Caption: Two-year-old Ethan Yost attempts to get out of the voting both while his mother Maria tries to cast her ballot in the Super Tuesday presidential primary election, Tuesday, Feb. 5, 2008, at a polling place in Greenwood, Del. (AP Photo/Rob Carr)

Update 9 – 1:57 PM: Time for a mid-afternoon break. Be back in about an hour.

Update 10 – 2:28 PM: Mike Huckabee has won WV’s caucus. Not quite sure how many delegates he will get, but the total up for grabs was 30.

Update 11 – 2:31 PM: Ok, here’s how the WV delegate system works (h/t: Blake Dvorak):

30 total delegates*
18 tied to February 5 state convention; 9 tied to May 13 primary; 3 unpledged RNC member delegates

Update 12 – 3:52 PM: The Guardian reports that over 3 million absentee ballots were sent in by CA voters by Monday night, which could, according to them, account for nearly 40% of the vote (h/t: HH).

Would love to hear from some CA voters as to how things are looking out there. I’m watching Greta on Fox News and they are reporting that 9 million are expected to turn out in CA to vote.

Also, Media Bistro is reporting that Hillary Clinton has accepted an offer to debate on Fox News, but there’s no word yet on whether Obama will take part as well. Will be interesting to see if he does, considering the Democrats attitudes last year towards debating on Fox.

Here’s an hour by hour guide to when the polls close in each of the SDT states. More here, including predictions.

Update 13 – 4:43 PM: The Romney campaign is accusing McCain and Huckabee of conspiring behind closed doors to ensure he wouldn’t win in WV:

“Unfortunately, this is what Senator McCain’s inside Washington ways look like: he cut a backroom deal with the tax-and-spend candidate he thought could best stop Governor Romney’s campaign of conservative change.

“Governor Romney had enough respect for the Republican voters of West Virginia to make an appeal to them about the future of the party based on issues. This is why he led on today’s first ballot.

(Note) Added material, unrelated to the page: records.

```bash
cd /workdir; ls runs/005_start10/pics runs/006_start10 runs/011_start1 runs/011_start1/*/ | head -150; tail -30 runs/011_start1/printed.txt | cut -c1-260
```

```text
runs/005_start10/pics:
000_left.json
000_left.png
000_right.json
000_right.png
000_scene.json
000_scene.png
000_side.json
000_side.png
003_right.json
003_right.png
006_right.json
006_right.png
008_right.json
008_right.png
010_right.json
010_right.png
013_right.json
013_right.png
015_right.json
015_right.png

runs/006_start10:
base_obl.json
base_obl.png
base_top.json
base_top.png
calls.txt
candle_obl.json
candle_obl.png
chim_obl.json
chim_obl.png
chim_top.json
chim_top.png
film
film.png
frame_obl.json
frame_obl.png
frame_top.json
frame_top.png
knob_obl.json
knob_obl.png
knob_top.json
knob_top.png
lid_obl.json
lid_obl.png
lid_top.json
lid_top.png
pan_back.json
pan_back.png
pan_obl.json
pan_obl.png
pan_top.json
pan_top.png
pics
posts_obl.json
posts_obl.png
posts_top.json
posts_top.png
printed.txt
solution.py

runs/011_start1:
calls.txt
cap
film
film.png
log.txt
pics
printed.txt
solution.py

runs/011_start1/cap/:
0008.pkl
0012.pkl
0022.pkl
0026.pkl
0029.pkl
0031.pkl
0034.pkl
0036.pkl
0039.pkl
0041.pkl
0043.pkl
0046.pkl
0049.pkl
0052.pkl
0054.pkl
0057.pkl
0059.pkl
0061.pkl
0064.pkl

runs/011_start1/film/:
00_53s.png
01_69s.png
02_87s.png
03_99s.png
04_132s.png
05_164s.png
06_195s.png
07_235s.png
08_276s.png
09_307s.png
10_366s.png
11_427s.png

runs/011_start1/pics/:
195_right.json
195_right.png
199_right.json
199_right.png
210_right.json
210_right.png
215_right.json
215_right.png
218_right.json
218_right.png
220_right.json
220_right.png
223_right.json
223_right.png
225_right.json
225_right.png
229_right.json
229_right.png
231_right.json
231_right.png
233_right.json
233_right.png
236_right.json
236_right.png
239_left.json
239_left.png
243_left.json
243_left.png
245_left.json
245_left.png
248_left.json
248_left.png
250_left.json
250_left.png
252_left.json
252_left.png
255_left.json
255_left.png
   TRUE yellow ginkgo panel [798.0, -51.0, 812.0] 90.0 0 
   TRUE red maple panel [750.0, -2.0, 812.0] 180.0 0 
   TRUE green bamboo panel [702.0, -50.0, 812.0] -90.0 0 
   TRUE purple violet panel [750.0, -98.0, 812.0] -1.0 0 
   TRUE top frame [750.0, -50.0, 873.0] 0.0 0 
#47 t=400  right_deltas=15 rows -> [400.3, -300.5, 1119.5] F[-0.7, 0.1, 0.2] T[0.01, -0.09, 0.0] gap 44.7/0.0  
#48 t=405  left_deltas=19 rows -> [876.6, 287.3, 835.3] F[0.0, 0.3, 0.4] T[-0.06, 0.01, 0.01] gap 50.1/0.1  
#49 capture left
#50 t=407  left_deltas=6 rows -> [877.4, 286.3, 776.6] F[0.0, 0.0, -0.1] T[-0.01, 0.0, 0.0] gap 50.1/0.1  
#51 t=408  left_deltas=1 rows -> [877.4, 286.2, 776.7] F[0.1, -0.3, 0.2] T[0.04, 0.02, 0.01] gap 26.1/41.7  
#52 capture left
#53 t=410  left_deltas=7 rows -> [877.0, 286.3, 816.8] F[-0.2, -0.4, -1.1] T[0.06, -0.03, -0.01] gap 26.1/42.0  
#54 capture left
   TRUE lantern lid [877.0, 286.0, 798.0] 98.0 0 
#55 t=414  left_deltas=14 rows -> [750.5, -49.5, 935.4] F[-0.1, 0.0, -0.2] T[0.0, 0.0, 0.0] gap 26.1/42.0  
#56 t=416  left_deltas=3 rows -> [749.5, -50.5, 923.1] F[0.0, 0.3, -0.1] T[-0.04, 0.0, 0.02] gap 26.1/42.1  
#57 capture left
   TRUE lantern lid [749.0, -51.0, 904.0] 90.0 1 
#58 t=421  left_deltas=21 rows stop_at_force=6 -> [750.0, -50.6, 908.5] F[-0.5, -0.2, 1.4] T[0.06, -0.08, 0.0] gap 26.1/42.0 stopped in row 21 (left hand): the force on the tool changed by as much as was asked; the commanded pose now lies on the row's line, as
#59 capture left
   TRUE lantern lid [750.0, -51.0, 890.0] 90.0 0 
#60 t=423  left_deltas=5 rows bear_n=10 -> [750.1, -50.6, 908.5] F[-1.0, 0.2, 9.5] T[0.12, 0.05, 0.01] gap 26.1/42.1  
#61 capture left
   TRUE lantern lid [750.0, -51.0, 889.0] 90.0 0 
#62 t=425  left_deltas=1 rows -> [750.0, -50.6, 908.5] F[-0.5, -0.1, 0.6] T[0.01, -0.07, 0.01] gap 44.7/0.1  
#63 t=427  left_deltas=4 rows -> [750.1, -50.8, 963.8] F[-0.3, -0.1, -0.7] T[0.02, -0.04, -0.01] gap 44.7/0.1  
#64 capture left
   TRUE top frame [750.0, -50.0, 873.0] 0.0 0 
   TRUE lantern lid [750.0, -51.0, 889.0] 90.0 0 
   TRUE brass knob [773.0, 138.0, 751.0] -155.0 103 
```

Sadly, Senator McCain cut a Washington backroom deal in a way that once again underscores his legacy of working against Republicans who are interested in championing conservative policies and rebuilding the party.”

Marc Ambinder follows up with this:

After the first round of balloting in West Virginia, Mitt Romney was solidly in the lead with 41% of the votes, followed by Mike Huckabee with 33% and John McCain with 16%.

Since 50% is needed to win all 18 delegates, a second balloting is underway.

But sources say that representatives for John McCain called many of his reps in WV and asked them to vote for Huckabee…in order to thwart Romney on the second ballot.

On the other side of the aisle, Barack Obama was just shown in an interview with reporters shortly after he voted, and he’s doing what so many politicians do coming down the homestretch: playing the low expectations game.

Sidenote: Is Shep Smith high? Or is he just pumped up at the idea of having a young female group of political commentators surrounding him? I’m watching probably what will be the worst part of Fox News SDT coverage. Bring on the later hours and Brit Hume! :x

Update 14 – 5:28 PM: Jim Geraghty is reporting on early exit polls from MA, which show Romney with a 20 point lead over McCain, and Hillary and Obama battling it out. Massachusetts polls close at 8.